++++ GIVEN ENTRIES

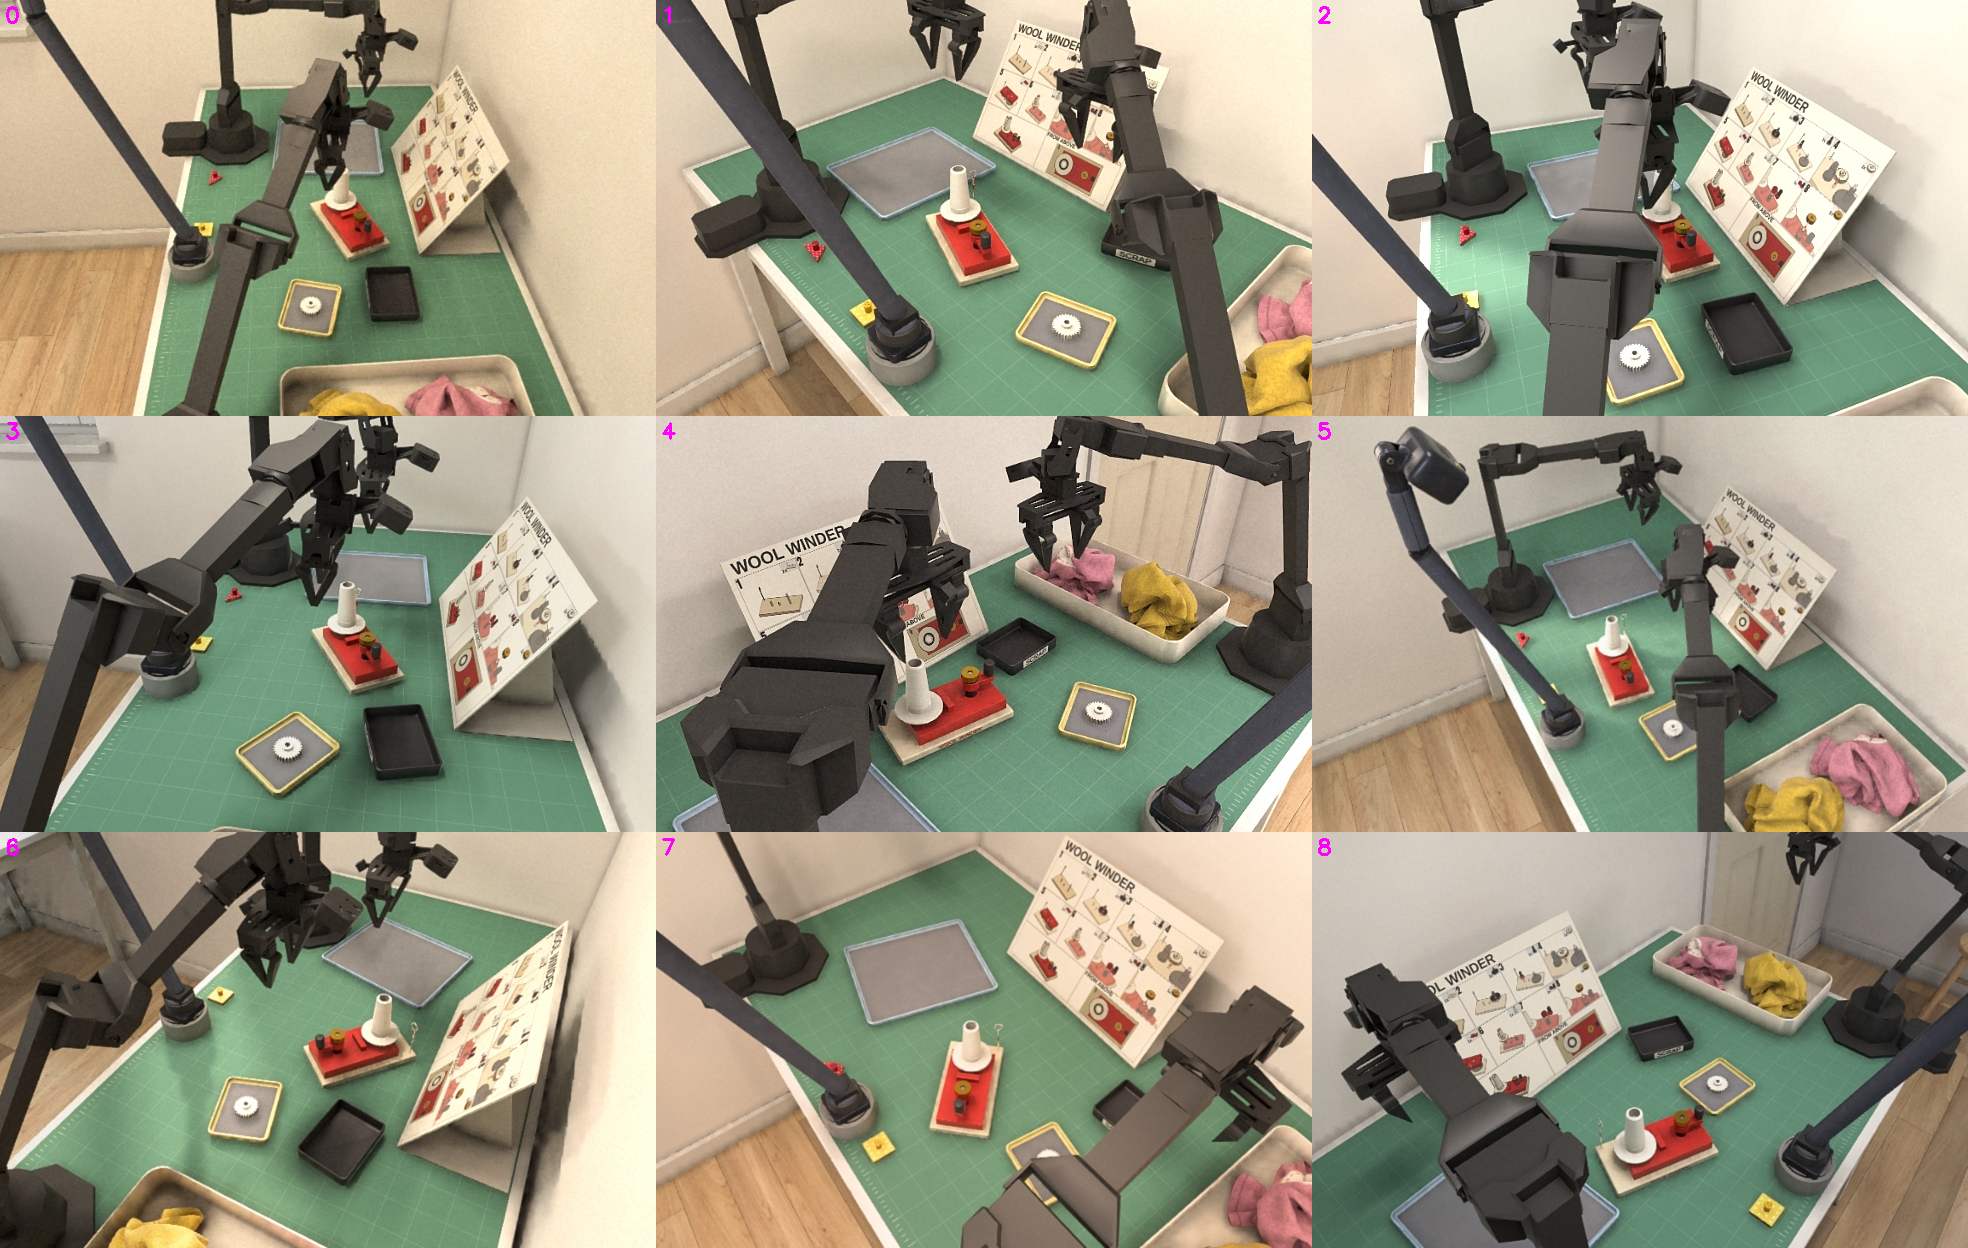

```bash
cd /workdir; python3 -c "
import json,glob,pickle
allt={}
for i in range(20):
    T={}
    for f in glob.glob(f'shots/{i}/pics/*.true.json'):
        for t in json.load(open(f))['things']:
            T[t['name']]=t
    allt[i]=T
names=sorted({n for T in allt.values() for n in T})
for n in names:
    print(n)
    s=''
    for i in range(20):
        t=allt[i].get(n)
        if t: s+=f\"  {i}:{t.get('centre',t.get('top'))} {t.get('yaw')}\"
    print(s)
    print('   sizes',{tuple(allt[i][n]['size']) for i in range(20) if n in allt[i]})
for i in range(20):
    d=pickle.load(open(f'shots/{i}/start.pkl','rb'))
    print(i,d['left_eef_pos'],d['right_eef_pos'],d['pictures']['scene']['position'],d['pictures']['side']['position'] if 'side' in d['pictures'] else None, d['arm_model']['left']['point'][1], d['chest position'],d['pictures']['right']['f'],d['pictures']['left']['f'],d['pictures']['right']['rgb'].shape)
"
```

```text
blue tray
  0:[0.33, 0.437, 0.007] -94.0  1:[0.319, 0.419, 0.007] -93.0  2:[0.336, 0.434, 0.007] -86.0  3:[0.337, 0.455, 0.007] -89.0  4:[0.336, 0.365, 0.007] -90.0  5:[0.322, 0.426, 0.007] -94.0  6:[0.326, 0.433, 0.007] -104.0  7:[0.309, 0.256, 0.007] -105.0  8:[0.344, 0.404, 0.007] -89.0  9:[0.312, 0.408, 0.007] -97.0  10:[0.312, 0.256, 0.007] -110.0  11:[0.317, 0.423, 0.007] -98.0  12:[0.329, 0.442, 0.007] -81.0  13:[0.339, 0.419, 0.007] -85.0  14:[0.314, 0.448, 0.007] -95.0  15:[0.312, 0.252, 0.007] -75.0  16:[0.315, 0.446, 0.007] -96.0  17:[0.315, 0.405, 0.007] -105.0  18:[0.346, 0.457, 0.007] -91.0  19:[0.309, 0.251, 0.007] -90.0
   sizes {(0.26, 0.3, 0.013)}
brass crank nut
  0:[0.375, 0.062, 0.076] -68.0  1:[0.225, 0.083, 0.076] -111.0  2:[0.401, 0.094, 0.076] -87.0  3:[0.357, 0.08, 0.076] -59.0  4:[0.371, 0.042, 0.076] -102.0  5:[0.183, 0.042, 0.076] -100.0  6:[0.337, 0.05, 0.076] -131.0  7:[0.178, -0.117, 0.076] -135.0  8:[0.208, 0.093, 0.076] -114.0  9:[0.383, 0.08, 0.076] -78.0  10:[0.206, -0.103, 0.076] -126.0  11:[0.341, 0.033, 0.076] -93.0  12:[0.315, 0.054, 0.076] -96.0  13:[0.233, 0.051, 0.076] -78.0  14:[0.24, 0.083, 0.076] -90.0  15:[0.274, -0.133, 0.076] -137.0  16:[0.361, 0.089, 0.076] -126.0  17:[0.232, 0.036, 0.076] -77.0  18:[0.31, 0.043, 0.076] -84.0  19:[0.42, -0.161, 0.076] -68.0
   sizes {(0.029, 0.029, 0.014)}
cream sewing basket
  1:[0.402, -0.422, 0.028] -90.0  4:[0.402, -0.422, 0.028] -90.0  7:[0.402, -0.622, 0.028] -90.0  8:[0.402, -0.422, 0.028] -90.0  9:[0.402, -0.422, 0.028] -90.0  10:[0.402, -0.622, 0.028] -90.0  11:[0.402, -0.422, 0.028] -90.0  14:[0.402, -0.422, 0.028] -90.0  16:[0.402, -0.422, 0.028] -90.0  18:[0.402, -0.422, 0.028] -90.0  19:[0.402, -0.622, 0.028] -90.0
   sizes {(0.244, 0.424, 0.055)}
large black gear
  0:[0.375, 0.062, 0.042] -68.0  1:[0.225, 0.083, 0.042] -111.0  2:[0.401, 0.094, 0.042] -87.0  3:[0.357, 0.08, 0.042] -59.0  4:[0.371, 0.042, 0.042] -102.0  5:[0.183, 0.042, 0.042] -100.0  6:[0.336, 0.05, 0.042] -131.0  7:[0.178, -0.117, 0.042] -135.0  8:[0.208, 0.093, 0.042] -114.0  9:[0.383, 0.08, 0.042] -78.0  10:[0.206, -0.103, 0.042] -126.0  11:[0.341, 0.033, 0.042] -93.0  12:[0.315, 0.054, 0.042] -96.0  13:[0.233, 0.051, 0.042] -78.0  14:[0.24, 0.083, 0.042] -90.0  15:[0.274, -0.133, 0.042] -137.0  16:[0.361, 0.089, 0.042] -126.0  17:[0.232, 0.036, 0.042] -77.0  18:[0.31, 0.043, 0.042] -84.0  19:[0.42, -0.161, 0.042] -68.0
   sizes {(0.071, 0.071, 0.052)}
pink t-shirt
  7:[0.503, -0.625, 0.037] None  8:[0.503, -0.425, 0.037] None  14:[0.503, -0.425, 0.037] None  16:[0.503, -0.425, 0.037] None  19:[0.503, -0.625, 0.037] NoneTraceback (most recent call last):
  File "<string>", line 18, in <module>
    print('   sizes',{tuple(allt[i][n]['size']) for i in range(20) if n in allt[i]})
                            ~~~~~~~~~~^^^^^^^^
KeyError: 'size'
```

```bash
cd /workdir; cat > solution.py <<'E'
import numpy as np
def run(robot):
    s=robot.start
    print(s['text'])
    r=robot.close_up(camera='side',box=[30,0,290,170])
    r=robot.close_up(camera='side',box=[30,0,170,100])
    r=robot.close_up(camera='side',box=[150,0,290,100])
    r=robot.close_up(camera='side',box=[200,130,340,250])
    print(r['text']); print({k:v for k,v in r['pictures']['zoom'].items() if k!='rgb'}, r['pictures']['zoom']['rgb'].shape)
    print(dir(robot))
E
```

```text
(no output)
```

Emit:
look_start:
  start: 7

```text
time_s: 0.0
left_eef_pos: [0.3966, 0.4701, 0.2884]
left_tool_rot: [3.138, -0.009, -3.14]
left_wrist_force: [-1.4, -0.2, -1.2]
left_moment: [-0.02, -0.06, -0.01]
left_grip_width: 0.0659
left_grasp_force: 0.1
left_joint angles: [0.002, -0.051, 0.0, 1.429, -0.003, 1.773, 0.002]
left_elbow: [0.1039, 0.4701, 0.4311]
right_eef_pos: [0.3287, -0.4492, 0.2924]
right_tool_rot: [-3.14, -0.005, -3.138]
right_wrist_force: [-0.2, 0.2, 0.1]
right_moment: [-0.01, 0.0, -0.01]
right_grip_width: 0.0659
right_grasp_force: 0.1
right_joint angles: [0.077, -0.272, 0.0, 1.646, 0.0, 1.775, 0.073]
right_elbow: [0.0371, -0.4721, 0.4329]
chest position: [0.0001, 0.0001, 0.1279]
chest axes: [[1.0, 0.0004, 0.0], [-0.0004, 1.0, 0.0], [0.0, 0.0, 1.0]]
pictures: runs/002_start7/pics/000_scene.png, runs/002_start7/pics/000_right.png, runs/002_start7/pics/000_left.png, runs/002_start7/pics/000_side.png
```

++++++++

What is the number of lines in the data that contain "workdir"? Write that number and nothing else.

2